SF: So when, it’s already available?

RR: No, it’s  November 15th

SF: Okay and are you currently working on something else?

RR: Yes so, one of the things I’m currently working on is co-editing an edition of for the Debates in the Digital Humanities Series called the Digital Black Atlantic with Kelly Baker Josephs and what we’re trying to do and that brings together a lot of different approaches to digital humanities within the African Diaspora, so you know there’s a lot of really important and exciting pockets where digital humanities work is being done so you know there’s Caribbean Digital Humanities, there is African American Digital Humanities or Black Digital Humanities, they’re digital humanities initiatives being developed in countries, in Africa, like in Nigeria, South Africa, in countries in the Caribbean, in Dominica, Jamaica, in other countries and so you know we’re trying to bring these different voices and practices together to sort of shed light on what they are, we’re not necessarily putting them in conversation with each other because we have a number of different essays written about people doing this kind of work but the idea is an assemblage of the range of practices of African Diaspora Digital Humanities and specifically also when we do this kind of work these kinds of use digital humanities methods, use digital tools, and do so in the context of material on African descended people how does what we need to do change, you can see a theme.

SF: Yeah,  that’s it’s so interesting because, as we have been working with the US-Mexico borderlands project, we have seen that there are several other projects that are using digital platforms and how each project is different but at the same time they’re intersecting each other bringing up different voices of this region.

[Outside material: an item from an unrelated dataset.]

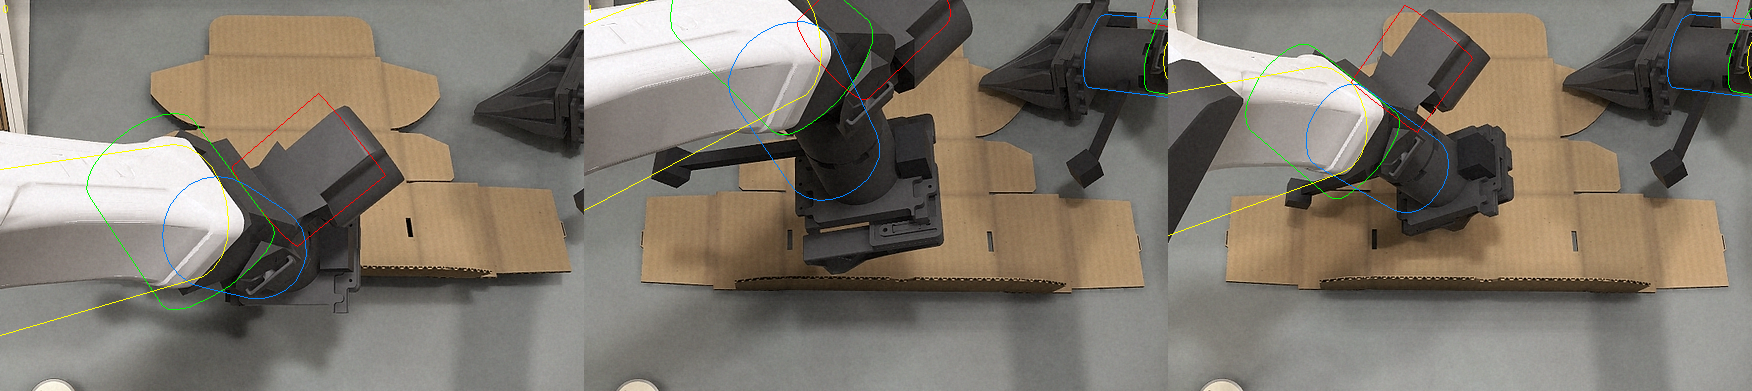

RR: Yeah and I think that you know for a really long time it seemed like digital humanities conversations were all about defining what it was and what its limits were, it’s nice to not have to start every digital humanities article, or talk, or conversation with defining digital humanities, there was a time really that was like every first part of my talk here is how I’m using it and I just, I mean I think that the we’ve moved into different conversations mostly, so you know that’s been nice to not have to do that gesture, it’s kind of like when postcolonial I spend the first you know three pages of their article defining what post colonialism is and exactly how they’re you think it’s always used to doing that because that’s what I was trained in but at the same time it sort of always following okay I’d like to get to the point here and not to do all this throat-clearing but on the other hand you know those definitions are still really recalcitrant, when it comes peer-review and so you know in some ways there is still that challenge to make what you’re doing legible to whatever scholarly community you’re talking to or the audience of the journal you know it’s still thinking you keep thinking about how do you fashion what you’re doing in language that they’re going to understand, it doesn’t mean you necessarily gonna change what you’re doing it might mean changing the presentation of what you’re doing to try it and make it legible is probably good word, make it legible to the people are gonna to be reading it something that they understand.

SF: Especially like in conferences also if it’s a humanities conference it’s more approach to that side and like you can, that’s what we have seen like our project has been able to be presented in different fields but at the same time you have to modify how do we be presenting in order for the audience to look at the importance.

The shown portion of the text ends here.